Он матерно заругался, плюнул на ладонь, в ожесточении начал тереть её кончиками пальцев. Но цифры не исчезли. Он слышал звон битого стекла под сапогами милиционеров, слышал смачный металлический щелчок автоматного затвора, звук, который ни с каким другим не спутаешь. Не успеть, цифры не сотрутся – и черт с ними. Трегубович до боли в суставах сжал кулаки, затряс ими перед собой.
– Меня на тьфу не возьмешь, – крикнул он. – Подходите, суки, каждый по пуле получит. Каждому менту поганому в лобешник. Ну, добровольцы, мать вашу… Давай… Подходи… Твари…

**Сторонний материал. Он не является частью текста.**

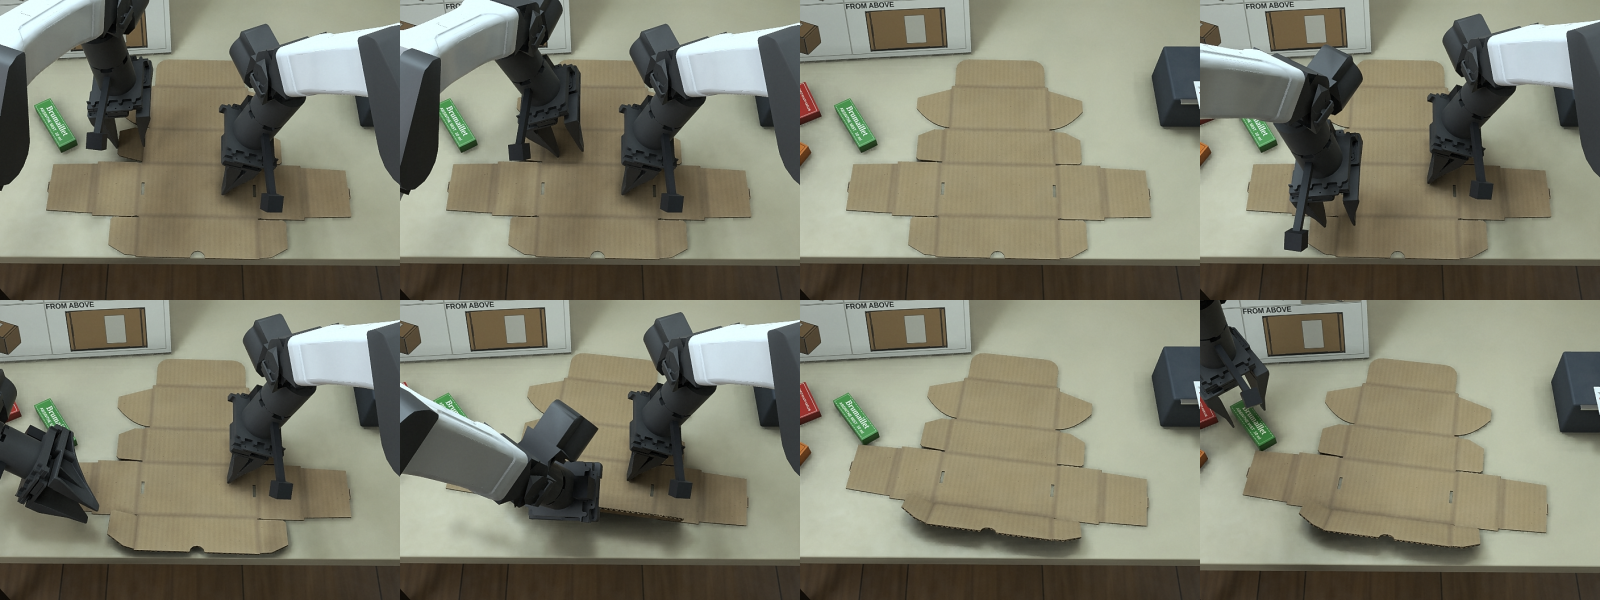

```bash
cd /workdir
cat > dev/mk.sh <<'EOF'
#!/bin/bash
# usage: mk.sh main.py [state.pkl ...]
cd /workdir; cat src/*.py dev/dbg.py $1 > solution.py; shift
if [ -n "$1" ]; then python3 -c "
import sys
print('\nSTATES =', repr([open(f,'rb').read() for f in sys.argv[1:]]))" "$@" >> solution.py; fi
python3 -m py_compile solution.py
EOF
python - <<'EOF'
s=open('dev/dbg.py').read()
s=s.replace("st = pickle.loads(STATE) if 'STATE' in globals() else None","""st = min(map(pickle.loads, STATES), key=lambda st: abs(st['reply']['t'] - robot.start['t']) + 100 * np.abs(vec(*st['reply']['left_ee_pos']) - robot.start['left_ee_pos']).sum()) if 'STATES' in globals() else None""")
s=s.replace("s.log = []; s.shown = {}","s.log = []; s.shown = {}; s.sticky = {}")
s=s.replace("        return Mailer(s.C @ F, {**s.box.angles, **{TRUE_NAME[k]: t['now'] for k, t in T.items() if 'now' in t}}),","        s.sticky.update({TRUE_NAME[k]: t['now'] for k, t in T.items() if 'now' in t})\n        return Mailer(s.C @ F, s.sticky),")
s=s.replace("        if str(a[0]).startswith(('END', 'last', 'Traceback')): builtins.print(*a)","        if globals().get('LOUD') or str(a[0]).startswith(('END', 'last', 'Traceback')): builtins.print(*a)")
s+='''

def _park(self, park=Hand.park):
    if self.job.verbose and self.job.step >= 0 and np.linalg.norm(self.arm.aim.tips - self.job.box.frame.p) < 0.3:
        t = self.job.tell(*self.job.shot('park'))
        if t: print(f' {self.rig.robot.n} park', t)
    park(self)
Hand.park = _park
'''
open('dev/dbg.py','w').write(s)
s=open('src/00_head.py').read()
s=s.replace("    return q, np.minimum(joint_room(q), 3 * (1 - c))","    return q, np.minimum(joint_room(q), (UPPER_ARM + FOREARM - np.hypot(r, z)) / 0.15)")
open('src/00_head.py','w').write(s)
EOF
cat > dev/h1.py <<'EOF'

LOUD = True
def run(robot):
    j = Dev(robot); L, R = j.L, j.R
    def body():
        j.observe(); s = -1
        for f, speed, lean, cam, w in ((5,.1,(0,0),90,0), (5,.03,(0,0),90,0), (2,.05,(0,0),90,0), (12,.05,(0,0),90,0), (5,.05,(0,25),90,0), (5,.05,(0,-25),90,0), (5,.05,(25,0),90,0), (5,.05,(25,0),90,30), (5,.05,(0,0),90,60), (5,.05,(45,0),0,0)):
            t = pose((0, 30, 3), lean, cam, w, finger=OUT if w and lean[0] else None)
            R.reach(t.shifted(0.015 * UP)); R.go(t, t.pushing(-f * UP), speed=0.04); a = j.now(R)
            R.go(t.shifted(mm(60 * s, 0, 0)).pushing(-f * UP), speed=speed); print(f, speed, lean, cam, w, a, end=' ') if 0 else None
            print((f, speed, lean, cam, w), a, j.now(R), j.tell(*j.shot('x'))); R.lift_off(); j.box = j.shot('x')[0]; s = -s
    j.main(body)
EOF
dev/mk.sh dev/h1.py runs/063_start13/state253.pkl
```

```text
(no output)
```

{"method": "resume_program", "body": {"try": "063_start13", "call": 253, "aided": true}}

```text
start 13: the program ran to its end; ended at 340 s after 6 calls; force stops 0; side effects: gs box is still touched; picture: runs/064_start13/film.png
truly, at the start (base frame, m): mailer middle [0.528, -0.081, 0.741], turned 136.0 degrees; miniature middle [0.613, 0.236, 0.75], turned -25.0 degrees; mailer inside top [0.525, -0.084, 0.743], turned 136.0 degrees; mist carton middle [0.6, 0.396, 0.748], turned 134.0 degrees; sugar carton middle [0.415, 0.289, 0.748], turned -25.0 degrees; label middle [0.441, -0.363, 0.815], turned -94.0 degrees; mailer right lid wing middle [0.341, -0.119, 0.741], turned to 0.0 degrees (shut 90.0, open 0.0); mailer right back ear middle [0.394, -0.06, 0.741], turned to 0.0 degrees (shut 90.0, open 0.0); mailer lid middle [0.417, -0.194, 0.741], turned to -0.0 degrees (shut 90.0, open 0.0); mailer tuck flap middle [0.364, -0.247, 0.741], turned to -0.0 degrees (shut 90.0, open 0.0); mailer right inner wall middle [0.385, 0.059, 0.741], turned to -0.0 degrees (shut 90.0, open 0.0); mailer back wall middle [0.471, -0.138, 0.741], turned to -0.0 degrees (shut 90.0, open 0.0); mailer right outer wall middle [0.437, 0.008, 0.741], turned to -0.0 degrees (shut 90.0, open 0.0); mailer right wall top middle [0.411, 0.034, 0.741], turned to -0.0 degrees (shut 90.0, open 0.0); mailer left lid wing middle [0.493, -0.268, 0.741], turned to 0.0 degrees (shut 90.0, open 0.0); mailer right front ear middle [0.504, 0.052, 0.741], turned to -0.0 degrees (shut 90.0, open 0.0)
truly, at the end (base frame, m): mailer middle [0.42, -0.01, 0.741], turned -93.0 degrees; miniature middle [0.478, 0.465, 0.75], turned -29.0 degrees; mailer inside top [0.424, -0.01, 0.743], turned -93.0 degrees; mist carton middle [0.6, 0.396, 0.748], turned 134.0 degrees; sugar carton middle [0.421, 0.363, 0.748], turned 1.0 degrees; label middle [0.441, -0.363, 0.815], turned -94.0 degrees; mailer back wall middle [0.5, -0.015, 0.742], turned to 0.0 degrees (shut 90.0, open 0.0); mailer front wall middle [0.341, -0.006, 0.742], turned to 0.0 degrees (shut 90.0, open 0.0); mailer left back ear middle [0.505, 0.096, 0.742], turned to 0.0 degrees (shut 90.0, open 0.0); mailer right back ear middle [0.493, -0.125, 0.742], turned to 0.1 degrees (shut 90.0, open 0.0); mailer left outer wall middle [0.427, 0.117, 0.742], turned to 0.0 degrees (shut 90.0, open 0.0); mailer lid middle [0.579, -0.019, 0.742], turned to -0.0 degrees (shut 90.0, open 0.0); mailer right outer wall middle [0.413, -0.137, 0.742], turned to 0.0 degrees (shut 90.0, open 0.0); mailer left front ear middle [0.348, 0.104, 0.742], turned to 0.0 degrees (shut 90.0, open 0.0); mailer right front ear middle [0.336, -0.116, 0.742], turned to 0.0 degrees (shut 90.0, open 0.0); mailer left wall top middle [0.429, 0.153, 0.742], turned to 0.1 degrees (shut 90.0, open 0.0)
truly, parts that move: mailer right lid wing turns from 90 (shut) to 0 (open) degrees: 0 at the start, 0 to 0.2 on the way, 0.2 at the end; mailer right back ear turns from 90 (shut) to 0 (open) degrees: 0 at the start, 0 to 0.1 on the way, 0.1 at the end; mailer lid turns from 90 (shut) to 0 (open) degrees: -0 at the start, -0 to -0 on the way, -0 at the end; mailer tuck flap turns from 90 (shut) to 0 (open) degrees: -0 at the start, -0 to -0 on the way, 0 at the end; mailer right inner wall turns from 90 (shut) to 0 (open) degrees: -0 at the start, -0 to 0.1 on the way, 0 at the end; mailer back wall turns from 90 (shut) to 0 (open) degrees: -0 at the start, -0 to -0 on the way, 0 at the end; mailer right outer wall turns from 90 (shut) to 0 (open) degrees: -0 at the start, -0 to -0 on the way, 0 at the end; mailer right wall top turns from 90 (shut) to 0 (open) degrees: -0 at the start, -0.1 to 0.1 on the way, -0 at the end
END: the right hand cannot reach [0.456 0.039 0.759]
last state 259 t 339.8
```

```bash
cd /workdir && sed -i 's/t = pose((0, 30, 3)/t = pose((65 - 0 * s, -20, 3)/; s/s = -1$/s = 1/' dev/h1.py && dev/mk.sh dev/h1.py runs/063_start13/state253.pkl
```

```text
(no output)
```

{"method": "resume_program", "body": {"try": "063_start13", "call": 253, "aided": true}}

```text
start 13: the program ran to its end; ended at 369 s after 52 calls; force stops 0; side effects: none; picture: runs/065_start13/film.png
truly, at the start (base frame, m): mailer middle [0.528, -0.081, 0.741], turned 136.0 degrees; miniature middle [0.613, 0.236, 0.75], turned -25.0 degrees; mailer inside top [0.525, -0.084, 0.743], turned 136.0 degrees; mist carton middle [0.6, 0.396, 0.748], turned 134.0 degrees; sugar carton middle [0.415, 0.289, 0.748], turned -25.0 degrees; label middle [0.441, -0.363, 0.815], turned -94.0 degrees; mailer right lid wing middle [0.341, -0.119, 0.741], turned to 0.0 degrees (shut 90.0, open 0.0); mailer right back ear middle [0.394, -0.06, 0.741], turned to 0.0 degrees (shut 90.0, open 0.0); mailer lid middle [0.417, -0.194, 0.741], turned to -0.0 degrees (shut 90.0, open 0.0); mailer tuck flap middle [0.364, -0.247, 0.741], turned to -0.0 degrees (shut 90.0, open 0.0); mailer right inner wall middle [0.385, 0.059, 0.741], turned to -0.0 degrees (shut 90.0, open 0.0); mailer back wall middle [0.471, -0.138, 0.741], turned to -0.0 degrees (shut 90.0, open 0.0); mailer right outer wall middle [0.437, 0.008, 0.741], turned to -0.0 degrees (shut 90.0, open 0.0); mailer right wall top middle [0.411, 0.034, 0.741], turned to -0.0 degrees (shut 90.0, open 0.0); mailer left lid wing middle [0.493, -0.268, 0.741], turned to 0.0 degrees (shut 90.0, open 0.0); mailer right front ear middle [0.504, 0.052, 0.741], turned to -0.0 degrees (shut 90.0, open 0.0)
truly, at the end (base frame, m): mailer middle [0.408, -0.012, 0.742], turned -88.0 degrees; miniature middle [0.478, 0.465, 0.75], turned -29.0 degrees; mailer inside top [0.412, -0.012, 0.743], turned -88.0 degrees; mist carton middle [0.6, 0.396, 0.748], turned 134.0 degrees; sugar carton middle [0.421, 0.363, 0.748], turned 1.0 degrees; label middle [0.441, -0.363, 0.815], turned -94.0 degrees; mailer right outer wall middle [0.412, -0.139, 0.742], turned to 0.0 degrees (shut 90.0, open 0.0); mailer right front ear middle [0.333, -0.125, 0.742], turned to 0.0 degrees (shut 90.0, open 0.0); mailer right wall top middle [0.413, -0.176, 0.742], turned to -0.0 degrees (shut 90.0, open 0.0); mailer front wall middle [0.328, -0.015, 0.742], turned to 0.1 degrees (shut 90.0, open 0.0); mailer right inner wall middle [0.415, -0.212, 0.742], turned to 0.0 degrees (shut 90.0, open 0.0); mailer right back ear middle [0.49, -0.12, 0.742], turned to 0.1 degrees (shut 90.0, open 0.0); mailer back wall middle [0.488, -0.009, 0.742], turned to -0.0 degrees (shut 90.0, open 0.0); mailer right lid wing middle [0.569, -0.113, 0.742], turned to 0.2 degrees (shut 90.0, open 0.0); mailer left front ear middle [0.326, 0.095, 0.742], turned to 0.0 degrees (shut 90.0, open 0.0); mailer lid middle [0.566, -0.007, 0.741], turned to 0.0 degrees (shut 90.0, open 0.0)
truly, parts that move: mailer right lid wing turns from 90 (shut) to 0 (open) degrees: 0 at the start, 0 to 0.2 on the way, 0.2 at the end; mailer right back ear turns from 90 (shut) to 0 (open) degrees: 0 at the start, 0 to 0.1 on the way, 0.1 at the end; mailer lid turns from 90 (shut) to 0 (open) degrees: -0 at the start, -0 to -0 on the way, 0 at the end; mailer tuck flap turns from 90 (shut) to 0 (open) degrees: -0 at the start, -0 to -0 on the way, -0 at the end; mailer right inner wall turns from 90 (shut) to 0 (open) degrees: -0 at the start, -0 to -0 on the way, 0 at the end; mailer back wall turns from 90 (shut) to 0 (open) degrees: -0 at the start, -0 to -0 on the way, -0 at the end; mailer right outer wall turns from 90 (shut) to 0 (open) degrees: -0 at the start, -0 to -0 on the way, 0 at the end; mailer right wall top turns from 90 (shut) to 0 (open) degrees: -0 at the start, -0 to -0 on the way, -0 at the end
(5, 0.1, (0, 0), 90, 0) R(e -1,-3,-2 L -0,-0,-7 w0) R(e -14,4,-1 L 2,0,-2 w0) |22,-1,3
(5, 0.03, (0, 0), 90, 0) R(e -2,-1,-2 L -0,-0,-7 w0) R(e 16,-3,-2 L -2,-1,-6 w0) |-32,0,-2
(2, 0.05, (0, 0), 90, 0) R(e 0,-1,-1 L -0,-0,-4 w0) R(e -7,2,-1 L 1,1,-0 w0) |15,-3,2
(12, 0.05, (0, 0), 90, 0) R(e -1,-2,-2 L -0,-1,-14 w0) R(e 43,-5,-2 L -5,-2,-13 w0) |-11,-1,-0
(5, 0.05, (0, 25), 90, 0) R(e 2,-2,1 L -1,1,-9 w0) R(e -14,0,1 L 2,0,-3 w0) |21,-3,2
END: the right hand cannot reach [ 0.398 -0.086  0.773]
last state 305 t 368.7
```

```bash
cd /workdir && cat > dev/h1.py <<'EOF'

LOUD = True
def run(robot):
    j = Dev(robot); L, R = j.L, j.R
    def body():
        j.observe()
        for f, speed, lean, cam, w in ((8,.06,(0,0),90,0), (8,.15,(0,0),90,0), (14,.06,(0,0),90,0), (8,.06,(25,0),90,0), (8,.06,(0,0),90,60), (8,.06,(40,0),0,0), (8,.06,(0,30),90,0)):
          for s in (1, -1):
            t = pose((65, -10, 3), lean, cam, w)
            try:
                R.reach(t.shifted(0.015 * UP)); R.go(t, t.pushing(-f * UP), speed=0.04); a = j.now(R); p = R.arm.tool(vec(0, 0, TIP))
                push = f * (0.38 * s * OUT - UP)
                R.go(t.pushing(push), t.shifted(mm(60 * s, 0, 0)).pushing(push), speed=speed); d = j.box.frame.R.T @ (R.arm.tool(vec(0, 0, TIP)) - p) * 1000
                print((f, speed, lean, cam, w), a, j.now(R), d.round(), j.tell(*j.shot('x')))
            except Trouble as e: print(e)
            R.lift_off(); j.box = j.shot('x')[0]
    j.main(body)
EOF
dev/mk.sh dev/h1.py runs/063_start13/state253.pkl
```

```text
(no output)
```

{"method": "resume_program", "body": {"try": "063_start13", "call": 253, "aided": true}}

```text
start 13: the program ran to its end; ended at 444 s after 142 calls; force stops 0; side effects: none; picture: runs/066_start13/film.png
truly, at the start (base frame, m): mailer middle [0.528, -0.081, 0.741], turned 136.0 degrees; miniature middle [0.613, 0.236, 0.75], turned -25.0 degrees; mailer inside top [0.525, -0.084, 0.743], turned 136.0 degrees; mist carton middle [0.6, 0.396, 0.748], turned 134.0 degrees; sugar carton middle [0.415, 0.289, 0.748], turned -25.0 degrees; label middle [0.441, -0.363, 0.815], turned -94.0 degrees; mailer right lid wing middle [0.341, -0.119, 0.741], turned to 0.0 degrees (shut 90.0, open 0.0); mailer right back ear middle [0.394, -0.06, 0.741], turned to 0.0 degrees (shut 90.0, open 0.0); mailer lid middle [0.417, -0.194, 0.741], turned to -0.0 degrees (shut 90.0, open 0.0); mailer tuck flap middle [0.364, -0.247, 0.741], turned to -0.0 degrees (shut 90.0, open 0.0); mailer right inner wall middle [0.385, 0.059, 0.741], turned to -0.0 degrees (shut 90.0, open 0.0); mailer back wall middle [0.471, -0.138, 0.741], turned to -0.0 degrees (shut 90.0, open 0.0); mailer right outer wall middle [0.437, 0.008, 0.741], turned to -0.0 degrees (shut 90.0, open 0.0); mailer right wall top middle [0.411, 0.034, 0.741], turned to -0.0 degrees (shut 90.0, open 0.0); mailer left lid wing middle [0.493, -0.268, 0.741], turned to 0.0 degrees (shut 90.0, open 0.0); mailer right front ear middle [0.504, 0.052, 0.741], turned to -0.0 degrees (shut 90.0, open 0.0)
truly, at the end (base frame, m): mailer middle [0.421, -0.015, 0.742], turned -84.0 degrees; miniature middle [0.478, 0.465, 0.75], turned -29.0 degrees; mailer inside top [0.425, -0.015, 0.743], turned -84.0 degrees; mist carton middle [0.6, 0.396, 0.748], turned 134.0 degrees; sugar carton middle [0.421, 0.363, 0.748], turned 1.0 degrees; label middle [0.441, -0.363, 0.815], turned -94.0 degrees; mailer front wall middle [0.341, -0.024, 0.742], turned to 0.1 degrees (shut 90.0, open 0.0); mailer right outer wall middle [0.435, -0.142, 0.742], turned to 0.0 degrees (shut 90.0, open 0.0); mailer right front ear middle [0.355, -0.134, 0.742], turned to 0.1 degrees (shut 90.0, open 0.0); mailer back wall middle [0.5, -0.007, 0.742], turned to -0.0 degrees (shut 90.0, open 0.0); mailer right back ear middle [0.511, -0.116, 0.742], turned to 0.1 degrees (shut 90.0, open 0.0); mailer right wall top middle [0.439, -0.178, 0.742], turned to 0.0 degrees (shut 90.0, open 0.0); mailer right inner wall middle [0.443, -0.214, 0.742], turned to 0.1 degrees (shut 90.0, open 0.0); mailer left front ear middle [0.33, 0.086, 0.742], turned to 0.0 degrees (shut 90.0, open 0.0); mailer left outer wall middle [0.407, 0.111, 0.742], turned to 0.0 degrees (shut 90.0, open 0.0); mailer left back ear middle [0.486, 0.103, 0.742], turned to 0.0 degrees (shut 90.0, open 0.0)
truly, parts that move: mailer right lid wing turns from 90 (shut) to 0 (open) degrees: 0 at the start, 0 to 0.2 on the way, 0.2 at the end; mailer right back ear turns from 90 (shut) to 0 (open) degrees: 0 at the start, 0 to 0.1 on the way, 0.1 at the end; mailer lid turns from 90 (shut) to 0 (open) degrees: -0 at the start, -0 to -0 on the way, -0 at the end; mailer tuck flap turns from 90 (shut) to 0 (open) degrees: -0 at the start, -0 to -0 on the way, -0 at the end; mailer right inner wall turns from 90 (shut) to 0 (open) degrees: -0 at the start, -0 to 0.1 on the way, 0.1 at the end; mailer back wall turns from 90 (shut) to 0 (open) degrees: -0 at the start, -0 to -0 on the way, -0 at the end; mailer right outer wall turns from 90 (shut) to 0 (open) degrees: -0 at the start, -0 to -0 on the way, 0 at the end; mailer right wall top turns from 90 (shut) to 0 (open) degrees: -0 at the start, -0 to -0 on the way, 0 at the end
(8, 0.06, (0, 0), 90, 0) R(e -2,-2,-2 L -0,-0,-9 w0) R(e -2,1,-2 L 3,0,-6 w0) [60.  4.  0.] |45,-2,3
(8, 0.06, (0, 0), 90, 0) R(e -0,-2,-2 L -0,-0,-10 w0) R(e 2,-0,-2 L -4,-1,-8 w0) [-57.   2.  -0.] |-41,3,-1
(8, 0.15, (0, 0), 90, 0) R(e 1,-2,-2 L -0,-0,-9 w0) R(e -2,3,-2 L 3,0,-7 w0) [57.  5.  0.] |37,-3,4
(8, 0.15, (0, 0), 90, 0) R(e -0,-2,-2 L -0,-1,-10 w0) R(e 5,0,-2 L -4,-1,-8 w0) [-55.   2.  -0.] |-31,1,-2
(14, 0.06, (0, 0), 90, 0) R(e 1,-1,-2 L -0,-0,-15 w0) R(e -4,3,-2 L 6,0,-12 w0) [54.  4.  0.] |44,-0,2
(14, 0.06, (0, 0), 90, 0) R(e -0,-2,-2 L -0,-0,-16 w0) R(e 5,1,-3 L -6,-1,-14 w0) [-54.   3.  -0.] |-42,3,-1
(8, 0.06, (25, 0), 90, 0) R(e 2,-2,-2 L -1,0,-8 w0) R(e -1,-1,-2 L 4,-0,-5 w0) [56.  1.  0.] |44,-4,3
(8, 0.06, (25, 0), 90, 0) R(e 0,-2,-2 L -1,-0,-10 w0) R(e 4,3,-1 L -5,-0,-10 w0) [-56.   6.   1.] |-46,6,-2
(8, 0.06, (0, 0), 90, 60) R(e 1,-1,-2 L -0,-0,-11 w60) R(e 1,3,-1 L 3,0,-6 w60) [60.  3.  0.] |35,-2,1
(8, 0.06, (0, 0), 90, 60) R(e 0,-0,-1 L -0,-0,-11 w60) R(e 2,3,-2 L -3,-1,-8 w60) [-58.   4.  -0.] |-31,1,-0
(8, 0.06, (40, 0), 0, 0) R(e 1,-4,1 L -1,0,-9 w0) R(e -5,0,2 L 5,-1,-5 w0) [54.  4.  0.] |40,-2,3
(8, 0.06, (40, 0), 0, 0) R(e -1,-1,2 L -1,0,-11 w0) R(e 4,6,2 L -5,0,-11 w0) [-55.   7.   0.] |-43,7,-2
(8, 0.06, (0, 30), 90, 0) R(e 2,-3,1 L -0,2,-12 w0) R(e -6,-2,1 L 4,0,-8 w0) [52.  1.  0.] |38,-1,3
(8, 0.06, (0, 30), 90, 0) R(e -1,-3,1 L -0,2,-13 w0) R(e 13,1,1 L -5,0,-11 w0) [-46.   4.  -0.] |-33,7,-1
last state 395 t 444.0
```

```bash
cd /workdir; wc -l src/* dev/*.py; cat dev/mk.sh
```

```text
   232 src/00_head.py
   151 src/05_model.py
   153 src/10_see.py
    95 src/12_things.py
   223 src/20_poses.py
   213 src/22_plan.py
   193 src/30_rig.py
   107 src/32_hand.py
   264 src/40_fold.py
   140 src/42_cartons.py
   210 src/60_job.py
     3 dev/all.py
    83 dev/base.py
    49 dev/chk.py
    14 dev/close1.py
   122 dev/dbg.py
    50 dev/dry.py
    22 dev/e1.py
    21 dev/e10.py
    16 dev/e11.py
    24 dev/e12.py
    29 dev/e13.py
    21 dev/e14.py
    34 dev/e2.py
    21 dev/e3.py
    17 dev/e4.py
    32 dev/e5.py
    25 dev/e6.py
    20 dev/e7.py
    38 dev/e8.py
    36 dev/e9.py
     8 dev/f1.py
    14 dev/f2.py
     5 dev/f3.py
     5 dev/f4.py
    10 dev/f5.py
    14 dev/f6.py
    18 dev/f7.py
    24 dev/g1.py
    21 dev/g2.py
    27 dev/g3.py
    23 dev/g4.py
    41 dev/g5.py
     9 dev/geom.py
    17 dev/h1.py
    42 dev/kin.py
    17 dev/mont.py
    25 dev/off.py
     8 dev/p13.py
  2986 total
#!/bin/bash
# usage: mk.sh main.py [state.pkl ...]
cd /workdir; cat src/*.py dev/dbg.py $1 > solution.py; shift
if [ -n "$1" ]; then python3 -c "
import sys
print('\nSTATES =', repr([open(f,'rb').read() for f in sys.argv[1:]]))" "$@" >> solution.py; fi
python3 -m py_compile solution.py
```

– Последний раз предупреждаю. Бросай оружие. Или открываю огонь.
– Пошел ты, ублюдок, мразь…
Короткая автоматная очередь в щепки разнесла, расщепила тонкую фанерную дверцу туалетной кабинки. Трегубович с пулей в правом глазу умер ещё до того, как, поджав под себя ноги, рухнул на грязный истоптанный пол возле унитаза.
Глава тридцать вторая
Черный лимузин затормозил и остановился у кромки тротуара. Аверинцев, перебросил спортивную сумку из руки в руку, перешагнул глубокую лужу. Открыв заднюю дверцу, он залез в салон и поздоровался с Балашовым. Банкир, видимо, не распложенный к долгому разговору, сухо кивнул, но руки протягивать не стал. Машина тронулась с места, плавно набрала скорость.